- Decades:: 2000s; 2010s; 2020s;
- See also:: Other events of 2026; Timeline of Dominican history;

= 2026 in the Dominican Republic =

Events in the year 2026 in the Dominican Republic.

== Incumbents ==

- President: Luis Abinader
- Vice President: Raquel Peña de Antuña

== Events ==
=== February ===
- 2 February – The decapitated bodies of four Haitian women are found near the southern section of the Dominican Republic–Haiti border.
- 23 February – A fault in a transmission line switch causes a nationwide blackout.

=== March ===
- 1 March – A bus crashes in La Romana, killing two people.

=== May ===
- 12 May – The Dominican Republic reaches an agreement with the United States to host migrants deported from the latter country.

=== June ===
- 7 June – An aircraft crashes near La Romana, killing its two American crew.
- 19 June – An Italian national is killed in a fire that destroys the Viva Dominicus Beach by Wyndham resort in Bayahibe and displaces 1,690 occupants.

=== July ===
- 24 July – The United States imposes a 12.5% tariff on the Dominican Republic, citing the presence of alleged forced labor in the supply chain.
- 24 July–8 August – 2026 Central American and Caribbean Games

=== September ===
- 5 September – Joheirry Mola is crowned Miss World 2026 in Vietnam.

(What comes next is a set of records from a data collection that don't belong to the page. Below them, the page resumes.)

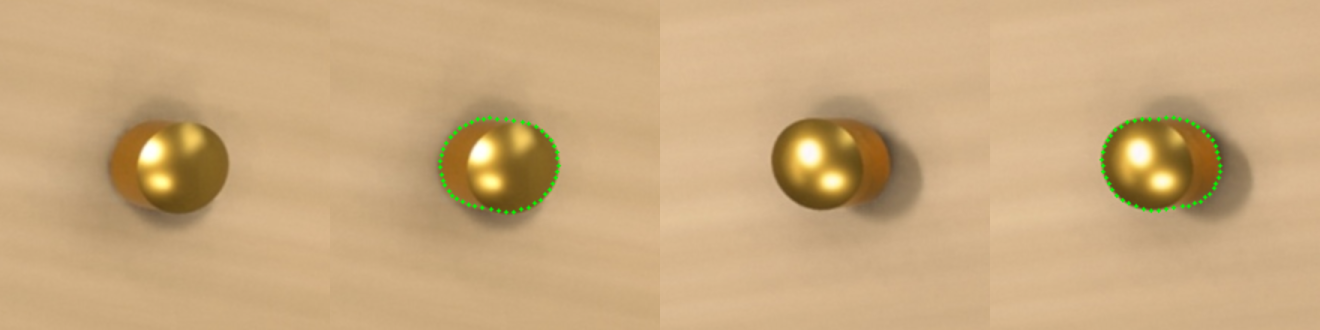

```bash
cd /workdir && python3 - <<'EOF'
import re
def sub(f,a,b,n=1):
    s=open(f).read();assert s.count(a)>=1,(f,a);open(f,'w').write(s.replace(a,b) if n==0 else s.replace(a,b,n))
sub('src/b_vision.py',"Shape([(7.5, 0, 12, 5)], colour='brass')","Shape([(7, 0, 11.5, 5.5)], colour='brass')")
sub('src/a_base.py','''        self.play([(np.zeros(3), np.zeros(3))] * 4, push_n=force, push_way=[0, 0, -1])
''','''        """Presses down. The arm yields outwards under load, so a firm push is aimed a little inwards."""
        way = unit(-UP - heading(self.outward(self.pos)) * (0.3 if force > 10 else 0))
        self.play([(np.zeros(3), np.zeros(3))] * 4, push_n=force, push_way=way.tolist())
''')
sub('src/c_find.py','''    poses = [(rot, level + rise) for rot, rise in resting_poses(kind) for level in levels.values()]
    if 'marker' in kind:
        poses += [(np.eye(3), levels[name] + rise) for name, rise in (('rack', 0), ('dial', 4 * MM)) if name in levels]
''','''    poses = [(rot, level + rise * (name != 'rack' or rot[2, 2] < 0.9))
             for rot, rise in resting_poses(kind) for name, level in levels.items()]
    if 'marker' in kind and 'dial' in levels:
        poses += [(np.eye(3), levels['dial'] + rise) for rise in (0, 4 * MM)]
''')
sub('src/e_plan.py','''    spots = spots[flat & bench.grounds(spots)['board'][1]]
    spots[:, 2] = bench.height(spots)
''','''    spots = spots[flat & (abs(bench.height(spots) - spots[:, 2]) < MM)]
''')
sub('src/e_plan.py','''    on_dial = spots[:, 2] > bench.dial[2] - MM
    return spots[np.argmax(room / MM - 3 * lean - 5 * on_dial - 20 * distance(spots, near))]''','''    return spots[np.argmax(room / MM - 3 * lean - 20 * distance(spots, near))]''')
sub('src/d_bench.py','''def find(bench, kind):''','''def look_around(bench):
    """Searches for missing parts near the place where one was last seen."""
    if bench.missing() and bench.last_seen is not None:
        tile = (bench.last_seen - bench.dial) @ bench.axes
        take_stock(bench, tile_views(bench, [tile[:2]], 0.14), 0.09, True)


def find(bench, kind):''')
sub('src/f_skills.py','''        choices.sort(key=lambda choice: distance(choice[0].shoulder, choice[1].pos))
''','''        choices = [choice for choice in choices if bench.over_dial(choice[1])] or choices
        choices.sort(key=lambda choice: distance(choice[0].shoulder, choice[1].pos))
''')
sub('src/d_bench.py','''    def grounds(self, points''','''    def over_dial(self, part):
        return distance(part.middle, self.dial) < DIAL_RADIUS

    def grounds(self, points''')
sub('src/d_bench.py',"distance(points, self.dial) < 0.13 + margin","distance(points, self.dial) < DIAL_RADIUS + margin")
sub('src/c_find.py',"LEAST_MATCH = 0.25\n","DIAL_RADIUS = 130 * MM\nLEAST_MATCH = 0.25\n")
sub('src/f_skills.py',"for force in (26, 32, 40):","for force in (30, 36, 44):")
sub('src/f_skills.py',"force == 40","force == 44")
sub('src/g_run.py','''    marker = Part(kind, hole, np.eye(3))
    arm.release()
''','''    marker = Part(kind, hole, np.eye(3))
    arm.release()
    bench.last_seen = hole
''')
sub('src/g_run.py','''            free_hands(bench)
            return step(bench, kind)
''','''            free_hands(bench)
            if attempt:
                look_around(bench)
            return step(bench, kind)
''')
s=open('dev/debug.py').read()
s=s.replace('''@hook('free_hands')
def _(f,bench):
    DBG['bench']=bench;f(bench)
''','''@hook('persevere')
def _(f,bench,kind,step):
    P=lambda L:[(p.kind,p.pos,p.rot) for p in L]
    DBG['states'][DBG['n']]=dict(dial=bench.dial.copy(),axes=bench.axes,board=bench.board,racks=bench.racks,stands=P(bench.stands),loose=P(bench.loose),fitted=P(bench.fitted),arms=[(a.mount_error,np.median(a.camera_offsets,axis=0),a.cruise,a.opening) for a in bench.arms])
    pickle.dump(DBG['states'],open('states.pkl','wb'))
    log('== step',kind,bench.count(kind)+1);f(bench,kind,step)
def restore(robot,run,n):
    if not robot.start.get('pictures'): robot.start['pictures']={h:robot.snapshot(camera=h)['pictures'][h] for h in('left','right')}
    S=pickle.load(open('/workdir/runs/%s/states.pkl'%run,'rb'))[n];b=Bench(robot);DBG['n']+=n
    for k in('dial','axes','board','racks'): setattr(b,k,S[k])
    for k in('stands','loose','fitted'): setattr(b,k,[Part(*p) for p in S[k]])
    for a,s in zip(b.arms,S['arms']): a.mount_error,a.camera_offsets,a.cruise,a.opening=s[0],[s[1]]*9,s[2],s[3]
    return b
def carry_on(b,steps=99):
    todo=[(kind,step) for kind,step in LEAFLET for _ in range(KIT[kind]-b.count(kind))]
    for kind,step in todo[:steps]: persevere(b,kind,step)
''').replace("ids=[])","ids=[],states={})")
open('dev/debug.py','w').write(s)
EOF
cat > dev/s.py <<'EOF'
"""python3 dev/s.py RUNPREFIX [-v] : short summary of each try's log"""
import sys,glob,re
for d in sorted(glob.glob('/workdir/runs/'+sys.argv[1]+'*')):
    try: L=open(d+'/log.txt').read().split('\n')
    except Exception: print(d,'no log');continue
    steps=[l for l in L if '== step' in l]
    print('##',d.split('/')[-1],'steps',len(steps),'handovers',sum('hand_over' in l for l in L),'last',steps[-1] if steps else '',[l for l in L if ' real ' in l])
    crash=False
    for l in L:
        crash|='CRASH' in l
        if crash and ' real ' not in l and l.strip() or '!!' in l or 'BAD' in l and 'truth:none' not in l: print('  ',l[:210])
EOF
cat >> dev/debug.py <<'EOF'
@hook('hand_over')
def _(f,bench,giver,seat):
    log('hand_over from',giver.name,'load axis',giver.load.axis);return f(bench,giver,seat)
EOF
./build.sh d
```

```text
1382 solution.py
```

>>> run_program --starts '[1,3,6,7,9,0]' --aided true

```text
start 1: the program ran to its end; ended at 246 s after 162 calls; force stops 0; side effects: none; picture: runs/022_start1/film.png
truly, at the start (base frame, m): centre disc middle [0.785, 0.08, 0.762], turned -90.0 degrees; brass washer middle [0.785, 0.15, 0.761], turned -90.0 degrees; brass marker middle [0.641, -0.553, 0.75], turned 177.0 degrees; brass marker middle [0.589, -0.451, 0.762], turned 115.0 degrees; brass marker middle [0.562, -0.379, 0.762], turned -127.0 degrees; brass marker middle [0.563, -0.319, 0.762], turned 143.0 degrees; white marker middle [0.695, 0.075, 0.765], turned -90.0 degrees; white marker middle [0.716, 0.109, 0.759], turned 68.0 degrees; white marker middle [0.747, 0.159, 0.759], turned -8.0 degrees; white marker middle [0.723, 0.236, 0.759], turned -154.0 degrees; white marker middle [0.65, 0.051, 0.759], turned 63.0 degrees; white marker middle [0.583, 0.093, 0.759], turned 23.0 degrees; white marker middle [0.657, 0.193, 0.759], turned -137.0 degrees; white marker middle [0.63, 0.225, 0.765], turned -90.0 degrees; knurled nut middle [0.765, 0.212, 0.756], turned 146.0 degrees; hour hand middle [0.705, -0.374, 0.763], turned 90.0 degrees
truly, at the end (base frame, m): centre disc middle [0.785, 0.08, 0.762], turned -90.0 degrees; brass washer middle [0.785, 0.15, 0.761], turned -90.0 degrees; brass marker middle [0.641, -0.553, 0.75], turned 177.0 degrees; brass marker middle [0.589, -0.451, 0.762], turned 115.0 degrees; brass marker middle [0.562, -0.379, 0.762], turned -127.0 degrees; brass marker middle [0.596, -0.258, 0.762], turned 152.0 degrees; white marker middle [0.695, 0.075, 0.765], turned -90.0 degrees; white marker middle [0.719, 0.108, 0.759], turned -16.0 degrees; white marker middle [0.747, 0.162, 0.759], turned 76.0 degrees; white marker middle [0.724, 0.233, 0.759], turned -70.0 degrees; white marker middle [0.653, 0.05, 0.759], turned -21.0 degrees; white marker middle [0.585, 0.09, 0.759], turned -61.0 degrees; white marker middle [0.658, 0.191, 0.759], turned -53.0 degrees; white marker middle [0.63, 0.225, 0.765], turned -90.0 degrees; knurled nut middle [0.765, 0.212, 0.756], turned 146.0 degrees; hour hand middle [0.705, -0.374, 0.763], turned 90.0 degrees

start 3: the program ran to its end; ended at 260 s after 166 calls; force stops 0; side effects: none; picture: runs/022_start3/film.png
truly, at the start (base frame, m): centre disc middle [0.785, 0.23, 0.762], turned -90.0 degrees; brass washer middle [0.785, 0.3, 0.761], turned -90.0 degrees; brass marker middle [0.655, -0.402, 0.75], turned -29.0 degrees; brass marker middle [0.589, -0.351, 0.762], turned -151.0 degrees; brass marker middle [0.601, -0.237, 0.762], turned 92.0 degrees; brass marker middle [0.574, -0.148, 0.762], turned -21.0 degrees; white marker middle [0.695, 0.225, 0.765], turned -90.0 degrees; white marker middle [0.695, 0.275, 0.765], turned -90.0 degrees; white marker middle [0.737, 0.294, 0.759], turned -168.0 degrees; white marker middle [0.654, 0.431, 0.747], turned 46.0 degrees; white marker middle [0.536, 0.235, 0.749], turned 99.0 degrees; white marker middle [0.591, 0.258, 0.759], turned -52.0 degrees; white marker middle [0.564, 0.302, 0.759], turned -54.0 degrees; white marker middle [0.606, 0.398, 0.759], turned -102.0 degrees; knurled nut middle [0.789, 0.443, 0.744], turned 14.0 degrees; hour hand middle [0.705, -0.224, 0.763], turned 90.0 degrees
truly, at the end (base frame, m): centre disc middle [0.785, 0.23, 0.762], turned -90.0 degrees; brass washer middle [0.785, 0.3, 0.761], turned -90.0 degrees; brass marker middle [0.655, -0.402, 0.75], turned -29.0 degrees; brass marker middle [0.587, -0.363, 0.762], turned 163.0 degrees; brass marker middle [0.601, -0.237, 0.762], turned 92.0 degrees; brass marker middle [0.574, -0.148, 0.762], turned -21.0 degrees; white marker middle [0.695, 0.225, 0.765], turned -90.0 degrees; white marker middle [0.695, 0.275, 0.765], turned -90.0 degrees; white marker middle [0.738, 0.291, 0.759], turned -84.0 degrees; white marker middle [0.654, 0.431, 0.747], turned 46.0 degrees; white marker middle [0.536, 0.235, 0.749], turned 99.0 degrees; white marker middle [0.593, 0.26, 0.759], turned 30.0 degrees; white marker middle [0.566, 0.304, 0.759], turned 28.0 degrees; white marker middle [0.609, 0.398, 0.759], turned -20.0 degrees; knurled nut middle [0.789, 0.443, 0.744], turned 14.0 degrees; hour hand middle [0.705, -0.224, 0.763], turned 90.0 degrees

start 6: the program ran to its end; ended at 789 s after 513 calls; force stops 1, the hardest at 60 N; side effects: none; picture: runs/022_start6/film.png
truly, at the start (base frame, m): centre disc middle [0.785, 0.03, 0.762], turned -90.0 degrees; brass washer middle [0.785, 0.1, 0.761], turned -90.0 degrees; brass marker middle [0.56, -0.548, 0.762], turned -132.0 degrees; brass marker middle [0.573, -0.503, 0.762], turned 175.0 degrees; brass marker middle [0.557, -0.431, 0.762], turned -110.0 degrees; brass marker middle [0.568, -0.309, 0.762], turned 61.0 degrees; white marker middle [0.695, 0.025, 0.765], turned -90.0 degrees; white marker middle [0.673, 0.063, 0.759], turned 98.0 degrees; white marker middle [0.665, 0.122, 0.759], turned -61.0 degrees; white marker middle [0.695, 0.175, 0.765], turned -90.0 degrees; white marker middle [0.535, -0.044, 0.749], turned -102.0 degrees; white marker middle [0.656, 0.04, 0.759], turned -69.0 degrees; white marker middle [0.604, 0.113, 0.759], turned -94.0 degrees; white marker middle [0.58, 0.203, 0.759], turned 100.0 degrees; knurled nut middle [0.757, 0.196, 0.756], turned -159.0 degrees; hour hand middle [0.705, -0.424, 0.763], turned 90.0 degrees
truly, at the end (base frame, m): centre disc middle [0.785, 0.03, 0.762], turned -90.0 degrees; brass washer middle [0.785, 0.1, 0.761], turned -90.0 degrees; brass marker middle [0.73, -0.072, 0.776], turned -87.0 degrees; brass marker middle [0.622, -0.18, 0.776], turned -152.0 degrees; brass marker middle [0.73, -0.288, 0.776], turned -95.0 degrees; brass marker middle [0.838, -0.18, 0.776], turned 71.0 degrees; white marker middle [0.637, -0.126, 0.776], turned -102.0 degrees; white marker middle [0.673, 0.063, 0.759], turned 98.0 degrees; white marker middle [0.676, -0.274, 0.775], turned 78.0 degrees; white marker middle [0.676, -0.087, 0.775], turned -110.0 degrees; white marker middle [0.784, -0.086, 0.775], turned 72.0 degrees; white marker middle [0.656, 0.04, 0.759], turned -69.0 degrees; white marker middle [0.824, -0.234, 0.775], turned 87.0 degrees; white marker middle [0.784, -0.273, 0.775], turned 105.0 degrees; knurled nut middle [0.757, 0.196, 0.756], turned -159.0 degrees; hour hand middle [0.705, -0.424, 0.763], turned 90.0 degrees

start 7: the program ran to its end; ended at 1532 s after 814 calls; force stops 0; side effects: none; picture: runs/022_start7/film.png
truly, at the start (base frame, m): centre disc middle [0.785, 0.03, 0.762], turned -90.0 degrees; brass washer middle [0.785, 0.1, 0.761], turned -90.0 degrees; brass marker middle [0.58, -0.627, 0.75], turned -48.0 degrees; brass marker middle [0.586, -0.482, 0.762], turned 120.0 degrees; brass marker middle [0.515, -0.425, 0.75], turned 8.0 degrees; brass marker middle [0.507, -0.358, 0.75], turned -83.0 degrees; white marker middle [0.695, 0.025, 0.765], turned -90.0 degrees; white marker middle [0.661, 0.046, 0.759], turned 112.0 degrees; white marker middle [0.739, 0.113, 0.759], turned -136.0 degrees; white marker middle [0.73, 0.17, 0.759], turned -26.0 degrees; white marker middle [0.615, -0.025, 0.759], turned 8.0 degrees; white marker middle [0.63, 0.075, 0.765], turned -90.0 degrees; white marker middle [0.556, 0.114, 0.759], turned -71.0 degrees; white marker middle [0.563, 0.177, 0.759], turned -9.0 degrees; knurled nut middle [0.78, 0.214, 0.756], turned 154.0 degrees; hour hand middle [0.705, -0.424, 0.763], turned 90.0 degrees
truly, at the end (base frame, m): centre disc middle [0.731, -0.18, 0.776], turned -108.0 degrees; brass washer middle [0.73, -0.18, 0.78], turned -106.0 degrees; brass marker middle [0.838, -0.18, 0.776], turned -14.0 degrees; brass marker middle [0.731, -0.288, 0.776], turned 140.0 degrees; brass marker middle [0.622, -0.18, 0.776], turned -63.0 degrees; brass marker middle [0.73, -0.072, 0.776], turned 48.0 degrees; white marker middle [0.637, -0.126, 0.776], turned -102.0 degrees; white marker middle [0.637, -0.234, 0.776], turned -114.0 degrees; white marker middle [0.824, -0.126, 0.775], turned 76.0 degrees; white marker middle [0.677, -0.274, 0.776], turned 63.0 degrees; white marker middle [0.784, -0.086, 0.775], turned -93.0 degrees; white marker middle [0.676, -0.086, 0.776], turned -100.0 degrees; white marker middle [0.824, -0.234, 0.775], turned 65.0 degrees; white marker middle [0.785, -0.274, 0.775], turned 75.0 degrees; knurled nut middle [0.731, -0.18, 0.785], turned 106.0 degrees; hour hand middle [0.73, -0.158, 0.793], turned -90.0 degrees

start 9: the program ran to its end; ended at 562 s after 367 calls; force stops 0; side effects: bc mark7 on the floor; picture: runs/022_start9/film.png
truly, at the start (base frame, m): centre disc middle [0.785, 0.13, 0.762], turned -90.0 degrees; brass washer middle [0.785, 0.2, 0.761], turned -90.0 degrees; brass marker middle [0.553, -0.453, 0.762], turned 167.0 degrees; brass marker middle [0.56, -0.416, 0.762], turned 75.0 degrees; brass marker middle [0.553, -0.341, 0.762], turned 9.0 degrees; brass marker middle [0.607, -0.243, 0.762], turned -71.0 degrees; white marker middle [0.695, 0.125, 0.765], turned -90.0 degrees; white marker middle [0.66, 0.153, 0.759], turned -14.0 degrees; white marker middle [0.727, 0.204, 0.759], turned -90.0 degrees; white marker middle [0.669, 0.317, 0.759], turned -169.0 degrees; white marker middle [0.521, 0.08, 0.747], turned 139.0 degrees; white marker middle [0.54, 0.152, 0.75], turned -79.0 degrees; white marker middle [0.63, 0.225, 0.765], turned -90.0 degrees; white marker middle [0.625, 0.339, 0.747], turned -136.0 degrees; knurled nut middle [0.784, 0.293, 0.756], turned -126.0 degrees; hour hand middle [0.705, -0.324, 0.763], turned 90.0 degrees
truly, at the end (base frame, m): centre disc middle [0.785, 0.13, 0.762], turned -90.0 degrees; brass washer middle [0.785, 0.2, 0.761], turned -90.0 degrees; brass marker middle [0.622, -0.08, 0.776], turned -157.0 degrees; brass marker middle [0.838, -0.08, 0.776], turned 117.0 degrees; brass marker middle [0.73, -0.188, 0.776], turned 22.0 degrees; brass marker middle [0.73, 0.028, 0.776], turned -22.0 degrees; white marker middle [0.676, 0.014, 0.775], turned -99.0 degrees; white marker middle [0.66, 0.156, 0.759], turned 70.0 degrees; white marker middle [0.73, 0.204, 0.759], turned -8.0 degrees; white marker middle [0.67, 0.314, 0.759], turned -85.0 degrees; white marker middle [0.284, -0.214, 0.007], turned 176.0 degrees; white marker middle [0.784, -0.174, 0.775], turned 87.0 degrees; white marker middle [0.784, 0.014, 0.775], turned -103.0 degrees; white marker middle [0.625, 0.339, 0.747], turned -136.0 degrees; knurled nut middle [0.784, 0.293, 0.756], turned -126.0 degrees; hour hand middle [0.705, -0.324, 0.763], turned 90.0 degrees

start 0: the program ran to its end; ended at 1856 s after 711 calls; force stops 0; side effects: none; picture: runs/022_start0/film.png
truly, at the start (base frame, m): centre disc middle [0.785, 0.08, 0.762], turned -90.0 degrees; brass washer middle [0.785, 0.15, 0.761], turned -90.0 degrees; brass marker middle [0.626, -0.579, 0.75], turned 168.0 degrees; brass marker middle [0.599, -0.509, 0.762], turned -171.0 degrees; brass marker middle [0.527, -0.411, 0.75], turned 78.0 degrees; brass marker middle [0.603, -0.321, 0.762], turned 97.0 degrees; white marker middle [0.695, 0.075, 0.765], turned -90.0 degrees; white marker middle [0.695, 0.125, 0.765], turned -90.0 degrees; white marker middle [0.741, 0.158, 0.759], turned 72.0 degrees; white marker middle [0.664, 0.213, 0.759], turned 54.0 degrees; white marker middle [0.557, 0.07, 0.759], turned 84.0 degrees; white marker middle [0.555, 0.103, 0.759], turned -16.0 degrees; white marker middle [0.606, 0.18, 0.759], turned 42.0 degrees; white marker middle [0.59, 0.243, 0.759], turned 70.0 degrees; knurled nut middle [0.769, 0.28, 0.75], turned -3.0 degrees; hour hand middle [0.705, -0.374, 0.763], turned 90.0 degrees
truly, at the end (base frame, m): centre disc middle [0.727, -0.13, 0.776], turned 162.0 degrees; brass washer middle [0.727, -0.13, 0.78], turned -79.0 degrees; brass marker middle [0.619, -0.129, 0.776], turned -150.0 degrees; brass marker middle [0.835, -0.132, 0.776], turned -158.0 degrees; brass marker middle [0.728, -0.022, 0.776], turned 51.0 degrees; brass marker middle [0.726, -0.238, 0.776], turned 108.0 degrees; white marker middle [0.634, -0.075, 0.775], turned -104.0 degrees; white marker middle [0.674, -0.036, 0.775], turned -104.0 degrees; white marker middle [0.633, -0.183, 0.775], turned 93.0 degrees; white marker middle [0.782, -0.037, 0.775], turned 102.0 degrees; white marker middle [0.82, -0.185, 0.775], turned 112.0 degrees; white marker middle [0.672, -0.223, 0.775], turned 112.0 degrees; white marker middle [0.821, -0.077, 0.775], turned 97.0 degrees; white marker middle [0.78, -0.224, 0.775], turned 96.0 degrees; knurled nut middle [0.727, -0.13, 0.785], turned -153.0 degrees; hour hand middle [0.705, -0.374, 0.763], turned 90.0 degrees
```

=== Predicted and scheduled ===
- TBA – 10th Summit of the Americas

==Holidays==

Source:

- 1 January – New Year's Day
- 12 January – Epiphany
- 21 January – Our Lady of High Grace
- 26 January – Duarte's Birthday
- 27 February – Independence Day
- 3 April – Good Friday
- 4 May – Labour Day
- 4 June – Corpus Christi
- 16 August – Restoration Day
- 24 September – Our Lady of Mercy
- 9 November – Constitution Day
- 25 December – Christmas Day

== Deaths ==

- 1 June – Bruce Van Sant, 88, American-born sailor and author.
- 17 July – Gabriel Antonio Camilo González, 88, Roman Catholic prelate, bishop of La Vega (1992–2015).